April 22, 1993|RICHARD SIMON and RICH CONNELL | TIMES STAFF WRITERS

Forecasting a tight runoff election in June, a Los Angeles Times exit poll reveals deep ideological, economic and racial divisions among voters who on Tuesday selected Michael Woo and Richard Riordan as finalists in the mayor's race.

Woo received only 13% of the white vote, compared to 45% for Riordan. The disparity is significant because whites cast more than two-thirds of the ballots in Tuesday's primary election--even though the city's voting-age population is 58% nonwhite.

Blacks made up the second biggest ethnic voting bloc Tuesday, accounting for 18% of the vote. Fifty-two percent of African-American voters favored Woo, compared to just 4% for Riordan.

Latinos--who make up 40% of the city's population--constituted only 8% of the electorate Tuesday, The Times exit poll found. Woo did best among Latinos, with 30%, while Riordan received 20% of the their votes.

Woo took 60% of the Asian-American vote, which represented only 4% of the ballots cast in the primary; Riordan garnered 21%.

Liberals and conservatives turned out in equal numbers for the primary--which attracted a record 24 candidates seeking to succeed Mayor Tom Bradley. With no other strong right-of-center alternative in the race, Riordan took 65% of the conservative vote. Woo--who had to split the liberal vote with several left-of-center rivals--received 37% of the liberal vote.

The exit poll data portends an unusually divisive general election June 8.

"It says we have a pretty polarized city," said Larry Berg, director of the Unruh Institute of Politics at USC. "Boy, it's gonna be a knock-down drag out."

Overall, the exit poll--the first of its kind to examine the Los Angeles electorate in a mayor's race--tended to confirm earlier analyses of where Riordan and Woo are getting their support.

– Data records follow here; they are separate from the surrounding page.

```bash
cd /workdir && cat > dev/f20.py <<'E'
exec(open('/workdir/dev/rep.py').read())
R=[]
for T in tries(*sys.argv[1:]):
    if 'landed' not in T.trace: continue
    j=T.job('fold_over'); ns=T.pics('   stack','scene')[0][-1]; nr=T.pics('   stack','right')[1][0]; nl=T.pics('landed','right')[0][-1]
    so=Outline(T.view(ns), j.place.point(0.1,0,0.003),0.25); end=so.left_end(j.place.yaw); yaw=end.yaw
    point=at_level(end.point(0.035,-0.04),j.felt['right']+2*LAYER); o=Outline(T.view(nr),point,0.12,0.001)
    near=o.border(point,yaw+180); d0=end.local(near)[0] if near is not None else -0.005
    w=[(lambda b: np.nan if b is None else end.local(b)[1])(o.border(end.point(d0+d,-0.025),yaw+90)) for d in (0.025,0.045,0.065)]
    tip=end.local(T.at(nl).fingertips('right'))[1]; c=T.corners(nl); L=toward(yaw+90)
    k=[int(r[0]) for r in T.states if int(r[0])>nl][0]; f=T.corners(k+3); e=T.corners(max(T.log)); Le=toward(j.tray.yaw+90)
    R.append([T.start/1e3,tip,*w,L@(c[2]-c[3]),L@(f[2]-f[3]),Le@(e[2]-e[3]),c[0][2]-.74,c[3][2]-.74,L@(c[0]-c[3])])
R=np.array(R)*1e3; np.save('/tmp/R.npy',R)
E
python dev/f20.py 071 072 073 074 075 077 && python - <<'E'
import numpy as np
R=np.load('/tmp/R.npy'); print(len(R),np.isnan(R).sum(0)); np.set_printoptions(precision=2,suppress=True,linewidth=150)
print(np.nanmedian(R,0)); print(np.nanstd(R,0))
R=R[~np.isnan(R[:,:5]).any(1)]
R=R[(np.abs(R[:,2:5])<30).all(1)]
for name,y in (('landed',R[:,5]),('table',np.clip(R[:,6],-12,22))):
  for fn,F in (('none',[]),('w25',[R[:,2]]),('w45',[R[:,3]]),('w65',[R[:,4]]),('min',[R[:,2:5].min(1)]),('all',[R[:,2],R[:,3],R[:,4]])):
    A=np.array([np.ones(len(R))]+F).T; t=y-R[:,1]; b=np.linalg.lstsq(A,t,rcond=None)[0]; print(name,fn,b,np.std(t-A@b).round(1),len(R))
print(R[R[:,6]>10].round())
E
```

Riordan was preferred by conservatives, Republicans, Anglos, homeowners and the affluent. Woo, on the other hand, drew his base from African-Americans, Asian-Americans, gays, liberals, renters and those with lower incomes.

The exit poll indicated that the runoff could be extremely close. The survey showed that Riordan--who bested Woo 33% to 24% among primary voters--is the runoff choice of 43% of those who voted Tuesday, whereas Woo is preferred by 37%. Riordan's lead is slight, given the poll's three-point error margin.

The poll indicates that 33% of those who backed candidates other than Woo and Riordan in the primary would go with Woo in the runoff; 21% would opt for Riordan. But 46% said they would choose someone else or not vote at all.

The survey of 2,816 voters suggests that the campaigns probably will battle each other for support from Jews, political moderates, younger white voters, white Democrats and Latinos, among others. Union households and voters having $20,000 to $40,000 annual incomes also look to be prime targets for either campaign, said John Brennan, director of The Times Poll.

Many of those groups tended to cast their votes in the primary for candidates other than Riordan and Woo. They also are divided in their runoff preferences, the poll found.

Just 14% of Jewish voters backed Woo in the primary, less than the 21% who went with Riordan.

The poll--and a city analysis released Wednesday that broke down the vote by City Council district--indicate the low turnout, 25% of registered voters, worked against Woo and for Riordan, with the latter's base more likely to vote.

"One of the keys to Riordan's strong showing was a low turnout, which produced an electorate skewed to high-income Anglo conservative Republican voters," Brennan said.

"Woo appears to have a double challenge: to expand his appeal among the swing constituencies and to get more of his voters to the polls."

Riordan carried Westside and San Fernando Valley districts where the ballots cast Tuesday were up to five times the totals cast in the inner-city districts where Woo led.

For example, 53,010 votes were cast in Councilman Zev Yaroslavsky's heavily Jewish 5th District--stretching from Fairfax to the Valley--but just 13,791 votes were cast in the overwhelmingly minority Central and South-Central district of Councilwoman Rita Walters, where Woo led.

On the Westside, a territory rich with the liberal Democrats and environmentalists that Woo has courted heavily, Riordan did surprisingly well. In Councilwoman Ruth Galanter's coastal 6th District, Riordan led the pack, with 14,291 votes--one-third more than Woo. Riordan handily carried Yaroslavsky's district with 15,807 votes, 60% more than Woo.

City Councilman Joel Wachs finished ahead of Woo in Yaroslavsky's district, and both Wachs and Assemblyman Richard Katz ran ahead of Woo across the Valley.

That may give Riordan room to stretch his base.

"If you look at where Joel did well, it's areas where Riordan thinks he can pick up votes," said political consultant Harvey Englander, who advised the Wachs campaign.